Молодая Гвардия
 

       <<Вернуться в раздел СТАТЬИ

Интервью Марины Турсиной с братом молодогвардейца Нины Минаевой  –  Владимиром Петровичем Минаевым.

М.Т.  -  Марина  Турсина

В.М.  -   Владимир Петрович Минаев

 

 

М.Т. …Владимир Петрович, вот протоколы допросов Почепцова, Громова-Нуждина  –  в вашей книге «Молодая гвардия: опять предательство»  -  приводятся только лишь выдержки из  них, а  ведь  есть  полное  дело?

 

В.М. Дело в том, что они  нескольких полицейских допрашивали. Протоколы их допросов тоже там.  А приводится сокращённое изложение потому, что сам допрос длился много дней. Задавались разные вопросы, касающиеся не только «Молодой гвардии»… А арестовали полицейского в 70-м году.
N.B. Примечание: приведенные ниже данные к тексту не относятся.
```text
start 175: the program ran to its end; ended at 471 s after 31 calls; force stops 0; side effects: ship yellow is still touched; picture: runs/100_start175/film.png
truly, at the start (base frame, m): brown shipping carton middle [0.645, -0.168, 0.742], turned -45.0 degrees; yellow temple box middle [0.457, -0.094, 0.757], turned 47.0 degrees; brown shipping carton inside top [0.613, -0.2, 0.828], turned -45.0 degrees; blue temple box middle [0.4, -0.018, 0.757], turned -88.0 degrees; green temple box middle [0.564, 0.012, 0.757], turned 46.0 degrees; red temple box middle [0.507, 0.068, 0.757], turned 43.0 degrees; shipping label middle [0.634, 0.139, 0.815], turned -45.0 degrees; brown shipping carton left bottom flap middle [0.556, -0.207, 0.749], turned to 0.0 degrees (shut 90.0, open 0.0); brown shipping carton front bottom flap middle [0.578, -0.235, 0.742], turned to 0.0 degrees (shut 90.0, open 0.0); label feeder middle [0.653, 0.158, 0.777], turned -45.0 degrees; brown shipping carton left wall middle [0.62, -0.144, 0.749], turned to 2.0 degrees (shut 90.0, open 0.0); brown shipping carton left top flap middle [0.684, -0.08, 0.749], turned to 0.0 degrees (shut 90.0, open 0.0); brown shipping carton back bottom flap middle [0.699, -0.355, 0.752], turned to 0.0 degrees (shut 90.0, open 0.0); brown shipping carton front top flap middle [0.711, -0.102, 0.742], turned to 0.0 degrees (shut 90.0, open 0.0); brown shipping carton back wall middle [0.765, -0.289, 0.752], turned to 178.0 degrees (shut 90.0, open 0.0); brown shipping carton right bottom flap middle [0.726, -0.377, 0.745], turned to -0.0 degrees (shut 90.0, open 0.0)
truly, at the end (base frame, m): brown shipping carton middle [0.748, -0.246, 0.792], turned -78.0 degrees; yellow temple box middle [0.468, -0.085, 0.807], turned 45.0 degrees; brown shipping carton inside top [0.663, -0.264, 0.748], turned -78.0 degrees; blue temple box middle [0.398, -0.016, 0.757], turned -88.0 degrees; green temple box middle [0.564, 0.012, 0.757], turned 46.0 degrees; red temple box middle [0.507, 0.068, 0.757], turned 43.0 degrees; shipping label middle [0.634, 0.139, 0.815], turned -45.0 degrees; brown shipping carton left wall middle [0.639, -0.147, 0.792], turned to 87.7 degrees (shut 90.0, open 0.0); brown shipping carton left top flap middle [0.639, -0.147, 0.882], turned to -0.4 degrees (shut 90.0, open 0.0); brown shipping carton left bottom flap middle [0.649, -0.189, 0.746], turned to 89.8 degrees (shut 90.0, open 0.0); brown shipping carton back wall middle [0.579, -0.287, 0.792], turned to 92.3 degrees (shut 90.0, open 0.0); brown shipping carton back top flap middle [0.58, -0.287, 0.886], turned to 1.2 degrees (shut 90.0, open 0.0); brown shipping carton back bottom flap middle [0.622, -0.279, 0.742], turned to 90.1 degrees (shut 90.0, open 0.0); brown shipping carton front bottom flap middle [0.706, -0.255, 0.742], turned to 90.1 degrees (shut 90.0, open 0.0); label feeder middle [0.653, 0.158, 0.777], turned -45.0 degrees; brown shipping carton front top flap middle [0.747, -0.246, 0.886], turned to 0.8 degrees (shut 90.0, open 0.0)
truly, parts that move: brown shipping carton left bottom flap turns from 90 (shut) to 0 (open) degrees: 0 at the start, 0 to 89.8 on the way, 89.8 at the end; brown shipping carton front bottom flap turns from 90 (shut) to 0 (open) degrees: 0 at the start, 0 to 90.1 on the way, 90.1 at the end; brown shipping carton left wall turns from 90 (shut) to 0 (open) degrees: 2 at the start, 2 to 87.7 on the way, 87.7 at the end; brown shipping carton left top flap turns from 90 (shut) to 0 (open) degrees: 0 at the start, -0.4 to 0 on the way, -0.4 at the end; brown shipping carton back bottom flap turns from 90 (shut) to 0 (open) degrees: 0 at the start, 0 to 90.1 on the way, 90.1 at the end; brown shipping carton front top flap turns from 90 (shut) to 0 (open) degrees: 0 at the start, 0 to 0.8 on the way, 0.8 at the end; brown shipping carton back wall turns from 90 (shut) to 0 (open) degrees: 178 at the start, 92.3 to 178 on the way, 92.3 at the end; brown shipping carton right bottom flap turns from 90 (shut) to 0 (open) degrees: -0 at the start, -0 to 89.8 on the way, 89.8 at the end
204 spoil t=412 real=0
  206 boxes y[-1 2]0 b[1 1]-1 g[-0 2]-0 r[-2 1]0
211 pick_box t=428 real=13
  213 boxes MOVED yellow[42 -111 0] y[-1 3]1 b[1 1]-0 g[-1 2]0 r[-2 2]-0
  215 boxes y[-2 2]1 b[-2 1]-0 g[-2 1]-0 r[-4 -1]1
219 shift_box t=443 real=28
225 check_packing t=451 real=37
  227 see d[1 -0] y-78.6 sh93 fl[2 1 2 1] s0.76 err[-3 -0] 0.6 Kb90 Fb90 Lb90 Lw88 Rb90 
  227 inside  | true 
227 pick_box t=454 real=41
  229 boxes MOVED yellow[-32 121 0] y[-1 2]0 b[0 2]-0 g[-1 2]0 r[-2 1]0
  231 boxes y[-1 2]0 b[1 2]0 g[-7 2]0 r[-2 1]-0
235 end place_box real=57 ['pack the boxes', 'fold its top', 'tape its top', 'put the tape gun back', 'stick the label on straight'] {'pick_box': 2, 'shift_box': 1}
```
И вот он начинает выкручиваться, чтобы доказать, что он не виноват, что детей двое – кормить надо, а деньги и продукты - только в полиции… А те материалы, которые музей брал из этих допросов – касающиеся конкретно «Молодой гвардии». Кто-то вспоминал правильно, особенно Орлов, потому что он был арестован вскоре после оккупации.

 

М.Т.  К сожалению, сейчас есть такие мнения, что жизнь во время оккупации была не такой уж и тяжёлой. Хотя воспоминания очевидцев говорят, что и питались плохо, и вообще жили бедно. Вы же наверняка можете рассказать, как жил Краснодон во время оккупации?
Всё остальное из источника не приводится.